Presiden Jokowi meminta akselerasi dalam pembentukan IEU-CEPA yang diharapkan dapat meningkatkan perekonomian Indonesia. Akselerasi tersebut juga diharapkan meningkatkan ekspor Indonesia ke Eropa dan begitupun sebaliknya. Indonesia sebagai presidensi G-20 mempunyai daya tawar yang tinggi. ”Diharapkan manfaat bagi presidensi Indonesia di G-20 dan presidensi di IEU ini ada manfaat untuk meyelesaikan itu,” kata Menko Ekonomi Airlangga.
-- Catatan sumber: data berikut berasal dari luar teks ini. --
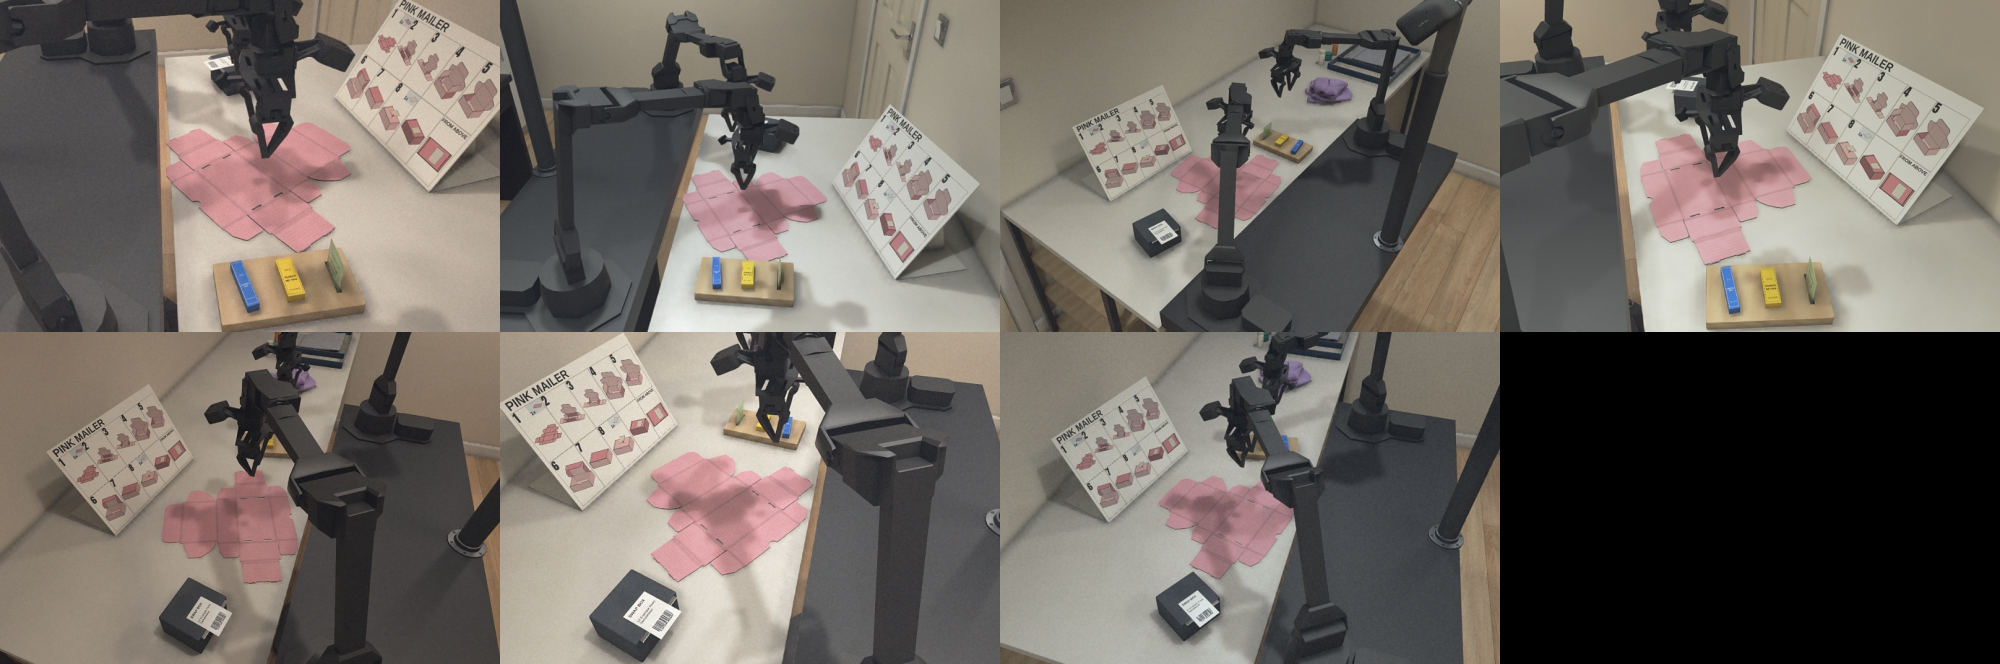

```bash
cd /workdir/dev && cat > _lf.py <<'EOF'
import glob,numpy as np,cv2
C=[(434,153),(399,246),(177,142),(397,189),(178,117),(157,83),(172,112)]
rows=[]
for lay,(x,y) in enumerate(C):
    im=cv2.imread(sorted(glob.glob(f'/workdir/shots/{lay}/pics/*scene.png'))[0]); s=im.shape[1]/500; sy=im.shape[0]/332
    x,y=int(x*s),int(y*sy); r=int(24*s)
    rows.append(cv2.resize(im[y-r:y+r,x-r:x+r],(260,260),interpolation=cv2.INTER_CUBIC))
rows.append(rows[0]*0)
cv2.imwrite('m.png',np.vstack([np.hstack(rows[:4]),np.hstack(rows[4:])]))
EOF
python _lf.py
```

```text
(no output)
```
Pertemuan bilateral Presiden Jokowi dengan Presiden Turki Recep Tayyip Erdogan juga membahas akselerasi rencana pembentukan perjanjian kemitraan ekonomi komprehensif antara Indonesia dengan Turki atau IT-CEPA. Akselerasi tersebut diharapkan dapat mengembalikan pasar besar minyak sawit mentah (crude palm oil/CPO) Indonesia di Turki yang sebelumnya menurun.
”Ini tentunya untuk mengembalikan (pasar besar CPO) maka kita perlu untuk mengakselerasi IT-CEPA. Bapak Presiden menugaskan Menteri Perdagangan untuk menangani CEPA tersebut,” ujar Airlangga.
Presiden Jokowi meyakini IT-CEPA akan lebih memperkokoh kerja sama ekonomi kedua negara. ”Saya sarankan agar kita menugaskan Menteri Perdagangan masing-masing untuk segera mempercepat perundingannya. Tentu akan sangat baik jika IT-CEPA menjadi salah satu deliverable dari kunjungan Bapak Presiden (Erdogan) tahun depan,” kata Presiden Jokowi pada pertemuan bilateral yang juga membahas rencana kunjungan Presiden Erdogan ke Indonesia.
Kedua pemimpin menugaskan menteri luar negeri dari kedua negara mempersiapkan kunjungan tersebut dan termasuk diluncurkannya mekanisme strategis tingkat tinggi atau high level strategic mechanism. ”Saya menantikan kunjungan Yang Mulia ke Indonesia sekitar bulan Januari atau Februari 2022. Saya yakin kunjungan Yang Mulia akan makin mempererat hubungan Indonesia-Turki,” ujar Presiden Jokowi.